Al stumbled against a root and fell sprawling, his weight carrying Klaus to the ground with him. He strained to rise, collapsed back to a knee as his vision wavered and his head spun. Daniels shouldered his rifle, and he and Klaus helped Al to his feet once again.

Alphonse was barely aware of eyes staring up at him worriedly. "He looks concussed, and he's bleeding from his head and shoulder. Klaus--"
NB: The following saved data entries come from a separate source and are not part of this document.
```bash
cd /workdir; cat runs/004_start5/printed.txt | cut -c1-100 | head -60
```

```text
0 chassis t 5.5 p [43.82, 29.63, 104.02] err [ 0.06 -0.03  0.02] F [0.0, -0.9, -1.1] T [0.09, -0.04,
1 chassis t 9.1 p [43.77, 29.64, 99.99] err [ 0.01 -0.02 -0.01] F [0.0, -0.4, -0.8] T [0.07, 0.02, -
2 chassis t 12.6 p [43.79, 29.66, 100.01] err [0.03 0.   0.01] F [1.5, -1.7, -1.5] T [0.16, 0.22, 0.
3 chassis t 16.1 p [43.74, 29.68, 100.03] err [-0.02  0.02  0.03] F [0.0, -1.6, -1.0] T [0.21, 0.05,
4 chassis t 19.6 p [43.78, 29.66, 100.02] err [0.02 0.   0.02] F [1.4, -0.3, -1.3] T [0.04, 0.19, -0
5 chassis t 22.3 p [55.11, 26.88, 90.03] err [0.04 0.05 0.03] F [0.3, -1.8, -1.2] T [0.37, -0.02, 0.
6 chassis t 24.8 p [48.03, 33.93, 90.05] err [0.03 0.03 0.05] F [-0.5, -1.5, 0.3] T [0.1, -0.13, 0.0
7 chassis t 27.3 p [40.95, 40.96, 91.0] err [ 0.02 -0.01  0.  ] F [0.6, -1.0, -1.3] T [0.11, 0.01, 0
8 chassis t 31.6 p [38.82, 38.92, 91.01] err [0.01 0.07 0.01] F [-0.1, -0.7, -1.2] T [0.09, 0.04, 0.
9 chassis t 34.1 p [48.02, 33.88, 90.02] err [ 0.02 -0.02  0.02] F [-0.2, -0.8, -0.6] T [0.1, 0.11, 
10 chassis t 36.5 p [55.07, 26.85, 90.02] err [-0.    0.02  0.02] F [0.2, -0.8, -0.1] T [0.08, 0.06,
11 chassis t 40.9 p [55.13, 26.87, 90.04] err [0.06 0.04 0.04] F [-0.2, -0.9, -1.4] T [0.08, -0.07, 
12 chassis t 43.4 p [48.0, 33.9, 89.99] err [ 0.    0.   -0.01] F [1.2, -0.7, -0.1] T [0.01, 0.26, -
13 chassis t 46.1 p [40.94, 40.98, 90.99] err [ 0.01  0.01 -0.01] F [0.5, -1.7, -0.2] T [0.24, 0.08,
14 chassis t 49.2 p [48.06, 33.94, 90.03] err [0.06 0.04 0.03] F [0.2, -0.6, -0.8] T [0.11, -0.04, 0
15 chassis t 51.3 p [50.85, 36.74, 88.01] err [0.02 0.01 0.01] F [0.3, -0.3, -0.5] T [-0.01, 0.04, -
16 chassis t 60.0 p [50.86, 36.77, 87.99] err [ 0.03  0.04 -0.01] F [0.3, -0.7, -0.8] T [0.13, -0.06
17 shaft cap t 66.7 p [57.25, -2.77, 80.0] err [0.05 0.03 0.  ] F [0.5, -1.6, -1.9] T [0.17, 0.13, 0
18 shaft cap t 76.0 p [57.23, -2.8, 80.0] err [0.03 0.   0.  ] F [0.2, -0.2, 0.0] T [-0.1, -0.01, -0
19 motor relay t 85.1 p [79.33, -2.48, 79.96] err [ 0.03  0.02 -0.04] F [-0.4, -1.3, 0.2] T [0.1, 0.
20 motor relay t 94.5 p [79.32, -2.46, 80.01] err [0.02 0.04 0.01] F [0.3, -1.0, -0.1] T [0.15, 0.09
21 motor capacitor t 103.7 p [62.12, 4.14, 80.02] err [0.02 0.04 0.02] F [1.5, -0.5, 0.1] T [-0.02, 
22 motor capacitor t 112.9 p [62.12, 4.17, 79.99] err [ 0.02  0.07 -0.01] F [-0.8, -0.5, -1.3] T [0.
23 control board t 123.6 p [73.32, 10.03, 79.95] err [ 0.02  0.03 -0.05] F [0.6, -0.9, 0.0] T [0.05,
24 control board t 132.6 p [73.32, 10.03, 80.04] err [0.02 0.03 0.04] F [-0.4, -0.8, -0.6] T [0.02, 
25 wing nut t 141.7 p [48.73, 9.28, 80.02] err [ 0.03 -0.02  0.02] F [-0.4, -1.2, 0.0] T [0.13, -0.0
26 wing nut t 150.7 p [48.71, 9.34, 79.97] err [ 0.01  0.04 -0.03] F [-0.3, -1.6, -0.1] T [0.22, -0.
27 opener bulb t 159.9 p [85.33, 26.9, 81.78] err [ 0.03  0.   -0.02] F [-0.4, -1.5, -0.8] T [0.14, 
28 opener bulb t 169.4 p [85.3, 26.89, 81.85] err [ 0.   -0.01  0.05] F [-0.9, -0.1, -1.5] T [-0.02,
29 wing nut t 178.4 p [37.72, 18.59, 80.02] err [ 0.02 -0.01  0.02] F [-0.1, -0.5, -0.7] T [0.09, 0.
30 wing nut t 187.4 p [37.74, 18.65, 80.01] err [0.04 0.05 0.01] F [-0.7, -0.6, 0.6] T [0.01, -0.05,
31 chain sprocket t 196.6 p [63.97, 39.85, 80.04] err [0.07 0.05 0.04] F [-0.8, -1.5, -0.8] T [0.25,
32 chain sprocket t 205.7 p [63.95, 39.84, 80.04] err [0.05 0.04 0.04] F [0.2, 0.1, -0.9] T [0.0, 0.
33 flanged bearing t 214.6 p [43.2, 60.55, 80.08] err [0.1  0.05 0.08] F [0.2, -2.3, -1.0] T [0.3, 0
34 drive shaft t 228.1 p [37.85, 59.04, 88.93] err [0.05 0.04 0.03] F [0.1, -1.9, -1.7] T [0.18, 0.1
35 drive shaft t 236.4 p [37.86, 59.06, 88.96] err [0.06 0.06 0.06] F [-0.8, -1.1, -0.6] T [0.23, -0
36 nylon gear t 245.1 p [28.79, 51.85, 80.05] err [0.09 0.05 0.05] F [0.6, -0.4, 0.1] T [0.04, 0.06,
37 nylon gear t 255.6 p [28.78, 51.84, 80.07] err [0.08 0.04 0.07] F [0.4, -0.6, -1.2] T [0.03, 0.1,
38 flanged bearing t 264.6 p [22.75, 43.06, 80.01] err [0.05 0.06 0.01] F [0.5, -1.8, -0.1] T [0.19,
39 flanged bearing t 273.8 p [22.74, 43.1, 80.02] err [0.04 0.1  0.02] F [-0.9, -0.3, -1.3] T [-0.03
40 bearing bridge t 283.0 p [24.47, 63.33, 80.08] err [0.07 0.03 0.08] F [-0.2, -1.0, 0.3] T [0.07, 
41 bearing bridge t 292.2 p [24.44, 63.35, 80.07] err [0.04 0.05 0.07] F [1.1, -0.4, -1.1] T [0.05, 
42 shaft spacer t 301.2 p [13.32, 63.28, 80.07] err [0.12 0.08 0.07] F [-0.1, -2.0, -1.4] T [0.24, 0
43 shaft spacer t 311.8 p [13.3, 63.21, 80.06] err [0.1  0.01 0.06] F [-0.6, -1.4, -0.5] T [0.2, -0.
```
" Just go. 'M fine," the lieutenant colonel slurred at them insistently, trying to shrug off their help. "Stop worrying, Ed." Daniels and Klaus traded anxious looks, both thinking Just how hard was he hit…?

Suddenly Lt. Colonel Elric's head whipped around. "Here comes the cavalry," he pronounced brightly. Then his eyes rolled back in his head and he folded in a boneless heap. Klaus knelt over him, yelling into his face and finally slapping him, but it was useless. The Soul Alchemist was out cold.

She and Officer Daniels had managed to lift him halfway when they were suddenly relieved of his weight. They turned as a familiar voice came out of the dark behind them, making them both jump. A suit of armor had come back through the trees. "Sorry about that," it said, its tone sheepish. The two started again; neither officer had ever known the armors suits to speak without the colonel's direction. "Here, let me."

It hefted the unconscious man without effort. Daniels peered at it. It might have been his imagination, but the armor's movements seemed more human somehow, less stilted than before…the soldier shivered as an eerie thought occurred to him.

"Lieutenant Colonel, is that you in there?" he asked.

"Well, technically, it always was, but my control is better when I'm not conscious." The lieutenant colonel's voice replied hollowly. The huge steel form turned glowing eyes on its limp burden and seemed to shiver. "This is really weird. I've never carried myself before." The Soul Alchemist's voice was somewhere between bemused and vaguely disturbed as he peered into his own face. "I didn't realize that array had torn me up so badly…" The glowing eyes shot up at the shouts filtering through the trees. "What am I doing?" The armor remarked abruptly. "RUN!"

Dodging branches and leaping tree roots, they plunged through the pre-dawn darkness, sprinting for their side of the border and safety.